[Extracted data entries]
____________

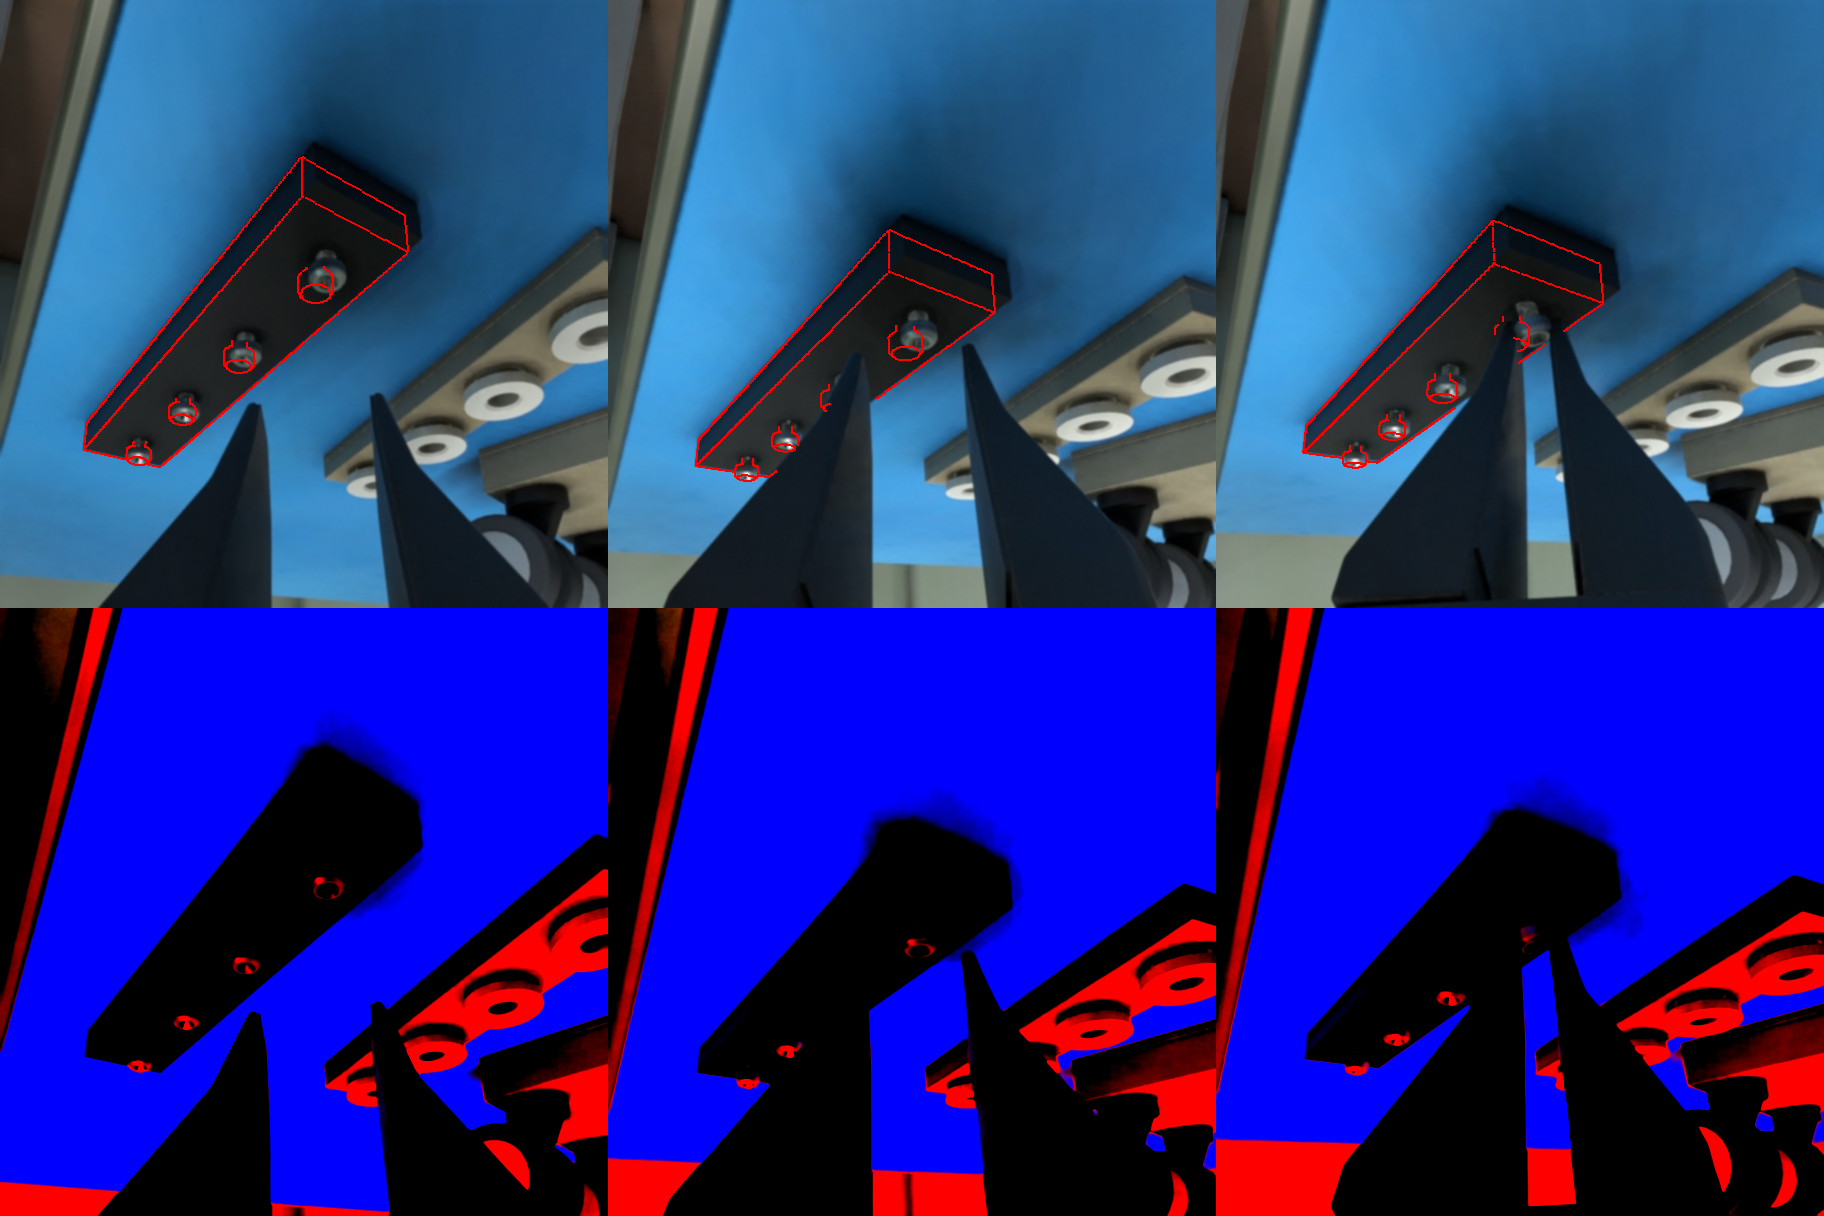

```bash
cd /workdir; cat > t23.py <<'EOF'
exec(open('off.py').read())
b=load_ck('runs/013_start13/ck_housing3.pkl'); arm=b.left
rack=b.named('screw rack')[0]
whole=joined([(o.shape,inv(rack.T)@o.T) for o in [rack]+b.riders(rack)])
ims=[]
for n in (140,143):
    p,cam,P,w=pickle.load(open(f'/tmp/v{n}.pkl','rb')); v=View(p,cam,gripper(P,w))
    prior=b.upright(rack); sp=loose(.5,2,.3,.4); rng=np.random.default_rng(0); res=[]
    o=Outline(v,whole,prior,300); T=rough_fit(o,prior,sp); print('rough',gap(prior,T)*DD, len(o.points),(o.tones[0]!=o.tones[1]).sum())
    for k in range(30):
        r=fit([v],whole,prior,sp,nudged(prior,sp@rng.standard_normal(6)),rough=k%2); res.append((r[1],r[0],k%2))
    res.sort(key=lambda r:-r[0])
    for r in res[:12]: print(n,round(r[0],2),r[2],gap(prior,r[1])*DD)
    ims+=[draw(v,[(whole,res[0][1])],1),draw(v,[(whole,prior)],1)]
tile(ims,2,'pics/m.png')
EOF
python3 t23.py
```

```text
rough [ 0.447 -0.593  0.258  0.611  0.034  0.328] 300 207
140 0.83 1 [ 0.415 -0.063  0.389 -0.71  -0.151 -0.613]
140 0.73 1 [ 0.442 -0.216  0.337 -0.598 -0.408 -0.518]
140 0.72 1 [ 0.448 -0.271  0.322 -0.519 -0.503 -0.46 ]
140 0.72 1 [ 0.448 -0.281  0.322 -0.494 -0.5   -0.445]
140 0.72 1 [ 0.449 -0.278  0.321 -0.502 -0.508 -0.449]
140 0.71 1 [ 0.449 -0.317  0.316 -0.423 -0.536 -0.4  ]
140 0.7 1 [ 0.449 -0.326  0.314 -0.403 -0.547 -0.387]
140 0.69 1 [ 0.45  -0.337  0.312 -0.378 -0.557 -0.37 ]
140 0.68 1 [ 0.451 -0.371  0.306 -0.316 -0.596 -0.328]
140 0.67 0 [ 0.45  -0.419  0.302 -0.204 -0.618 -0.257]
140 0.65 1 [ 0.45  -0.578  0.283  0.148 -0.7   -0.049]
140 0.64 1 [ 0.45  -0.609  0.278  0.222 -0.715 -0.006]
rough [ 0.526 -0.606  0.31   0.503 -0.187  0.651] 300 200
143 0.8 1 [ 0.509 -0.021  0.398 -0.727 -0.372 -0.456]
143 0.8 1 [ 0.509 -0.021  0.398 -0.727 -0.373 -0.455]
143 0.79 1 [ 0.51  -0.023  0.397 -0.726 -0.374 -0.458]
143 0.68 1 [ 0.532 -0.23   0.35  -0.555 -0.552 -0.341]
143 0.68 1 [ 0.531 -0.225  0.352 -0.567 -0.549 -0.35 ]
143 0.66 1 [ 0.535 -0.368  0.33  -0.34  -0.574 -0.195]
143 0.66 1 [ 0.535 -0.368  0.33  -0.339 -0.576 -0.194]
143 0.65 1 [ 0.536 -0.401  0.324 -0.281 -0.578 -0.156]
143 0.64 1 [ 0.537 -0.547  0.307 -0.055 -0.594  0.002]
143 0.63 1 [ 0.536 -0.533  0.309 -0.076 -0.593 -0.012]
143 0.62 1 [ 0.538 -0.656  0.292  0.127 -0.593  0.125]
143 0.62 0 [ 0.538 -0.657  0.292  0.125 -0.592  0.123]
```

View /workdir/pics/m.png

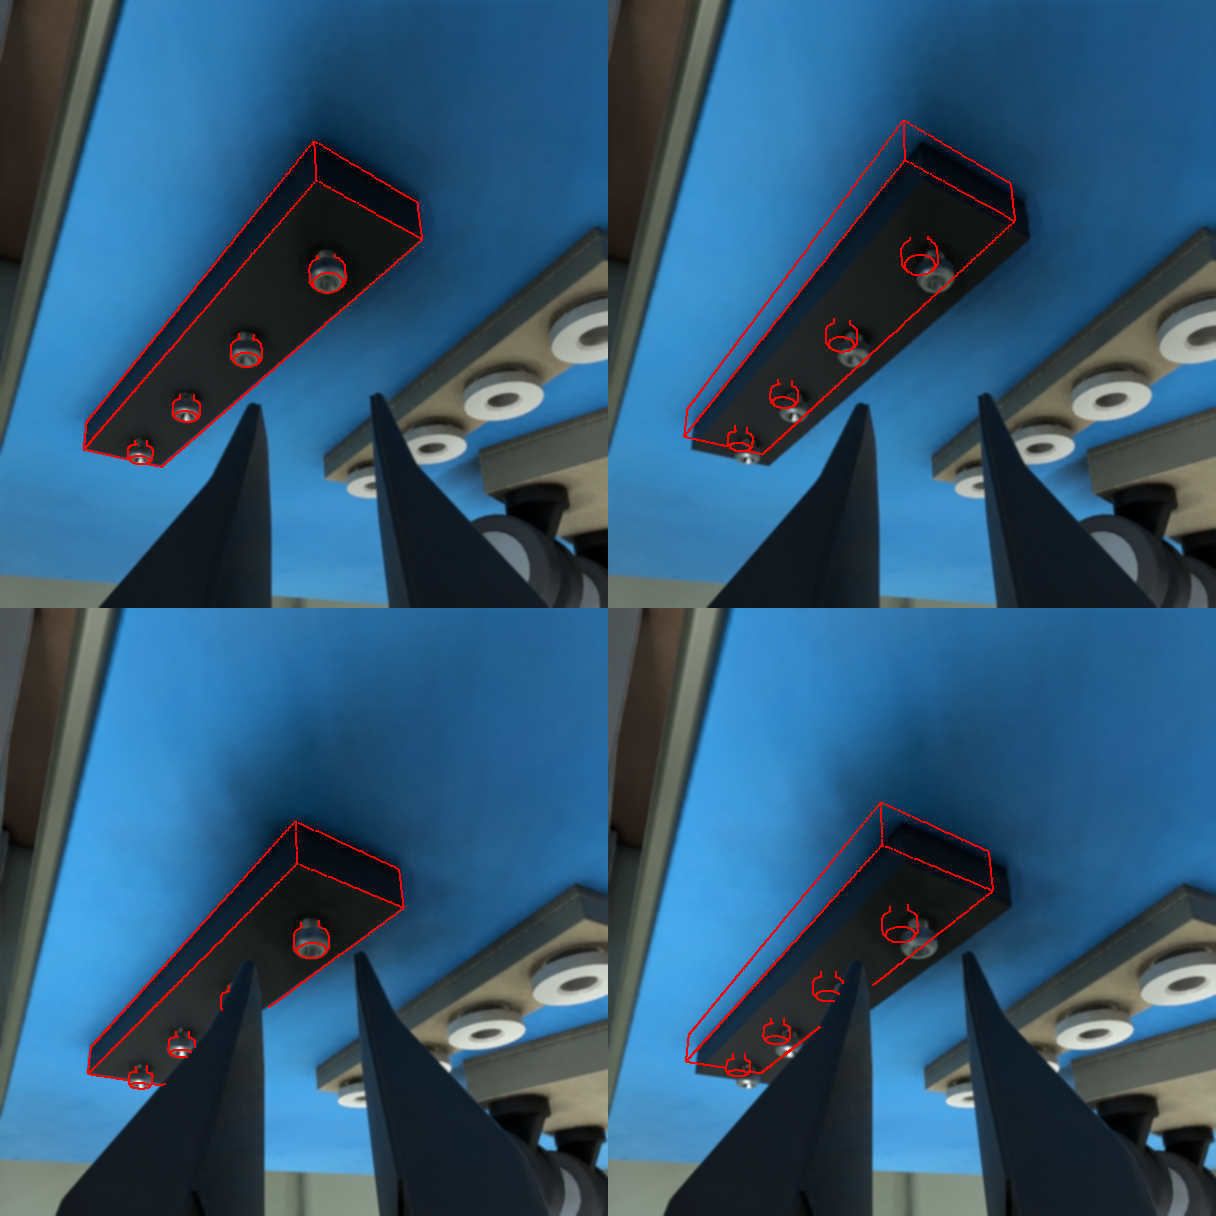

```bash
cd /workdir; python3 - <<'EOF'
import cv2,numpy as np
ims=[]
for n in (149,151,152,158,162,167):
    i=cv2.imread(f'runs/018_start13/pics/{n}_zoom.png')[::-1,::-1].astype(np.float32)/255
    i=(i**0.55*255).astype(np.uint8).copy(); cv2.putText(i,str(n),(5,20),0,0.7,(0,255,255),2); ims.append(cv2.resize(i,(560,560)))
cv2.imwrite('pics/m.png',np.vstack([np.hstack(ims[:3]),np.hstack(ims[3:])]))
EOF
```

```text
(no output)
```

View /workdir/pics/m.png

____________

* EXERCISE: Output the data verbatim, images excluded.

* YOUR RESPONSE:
```bash
cd /workdir; cat > t23.py <<'EOF'
exec(open('off.py').read())
b=load_ck('runs/013_start13/ck_housing3.pkl'); arm=b.left
rack=b.named('screw rack')[0]
whole=joined([(o.shape,inv(rack.T)@o.T) for o in [rack]+b.riders(rack)])
ims=[]
for n in (140,143):
    p,cam,P,w=pickle.load(open(f'/tmp/v{n}.pkl','rb')); v=View(p,cam,gripper(P,w))
    prior=b.upright(rack); sp=loose(.5,2,.3,.4); rng=np.random.default_rng(0); res=[]
    o=Outline(v,whole,prior,300); T=rough_fit(o,prior,sp); print('rough',gap(prior,T)*DD, len(o.points),(o.tones[0]!=o.tones[1]).sum())
    for k in range(30):
        r=fit([v],whole,prior,sp,nudged(prior,sp@rng.standard_normal(6)),rough=k%2); res.append((r[1],r[0],k%2))
    res.sort(key=lambda r:-r[0])
    for r in res[:12]: print(n,round(r[0],2),r[2],gap(prior,r[1])*DD)
    ims+=[draw(v,[(whole,res[0][1])],1),draw(v,[(whole,prior)],1)]
tile(ims,2,'pics/m.png')
EOF
python3 t23.py
```

```text
rough [ 0.447 -0.593  0.258  0.611  0.034  0.328] 300 207
140 0.83 1 [ 0.415 -0.063  0.389 -0.71  -0.151 -0.613]
140 0.73 1 [ 0.442 -0.216  0.337 -0.598 -0.408 -0.518]
140 0.72 1 [ 0.448 -0.271  0.322 -0.519 -0.503 -0.46 ]
140 0.72 1 [ 0.448 -0.281  0.322 -0.494 -0.5   -0.445]
140 0.72 1 [ 0.449 -0.278  0.321 -0.502 -0.508 -0.449]
140 0.71 1 [ 0.449 -0.317  0.316 -0.423 -0.536 -0.4  ]
140 0.7 1 [ 0.449 -0.326  0.314 -0.403 -0.547 -0.387]
140 0.69 1 [ 0.45  -0.337  0.312 -0.378 -0.557 -0.37 ]
140 0.68 1 [ 0.451 -0.371  0.306 -0.316 -0.596 -0.328]
140 0.67 0 [ 0.45  -0.419  0.302 -0.204 -0.618 -0.257]
140 0.65 1 [ 0.45  -0.578  0.283  0.148 -0.7   -0.049]
140 0.64 1 [ 0.45  -0.609  0.278  0.222 -0.715 -0.006]
rough [ 0.526 -0.606  0.31   0.503 -0.187  0.651] 300 200
143 0.8 1 [ 0.509 -0.021  0.398 -0.727 -0.372 -0.456]
143 0.8 1 [ 0.509 -0.021  0.398 -0.727 -0.373 -0.455]
143 0.79 1 [ 0.51  -0.023  0.397 -0.726 -0.374 -0.458]
143 0.68 1 [ 0.532 -0.23   0.35  -0.555 -0.552 -0.341]
143 0.68 1 [ 0.531 -0.225  0.352 -0.567 -0.549 -0.35 ]
143 0.66 1 [ 0.535 -0.368  0.33  -0.34  -0.574 -0.195]
143 0.66 1 [ 0.535 -0.368  0.33  -0.339 -0.576 -0.194]
143 0.65 1 [ 0.536 -0.401  0.324 -0.281 -0.578 -0.156]
143 0.64 1 [ 0.537 -0.547  0.307 -0.055 -0.594  0.002]
143 0.63 1 [ 0.536 -0.533  0.309 -0.076 -0.593 -0.012]
143 0.62 1 [ 0.538 -0.656  0.292  0.127 -0.593  0.125]
143 0.62 0 [ 0.538 -0.657  0.292  0.125 -0.592  0.123]
```

View /workdir/pics/m.png


```bash
cd /workdir; python3 - <<'EOF'
import cv2,numpy as np
ims=[]
for n in (149,151,152,158,162,167):
    i=cv2.imread(f'runs/018_start13/pics/{n}_zoom.png')[::-1,::-1].astype(np.float32)/255
    i=(i**0.55*255).astype(np.uint8).copy(); cv2.putText(i,str(n),(5,20),0,0.7,(0,255,255),2); ims.append(cv2.resize(i,(560,560)))
cv2.imwrite('pics/m.png',np.vstack([np.hstack(ims[:3]),np.hstack(ims[3:])]))
EOF
```

```text
(no output)
```

View /workdir/pics/m.png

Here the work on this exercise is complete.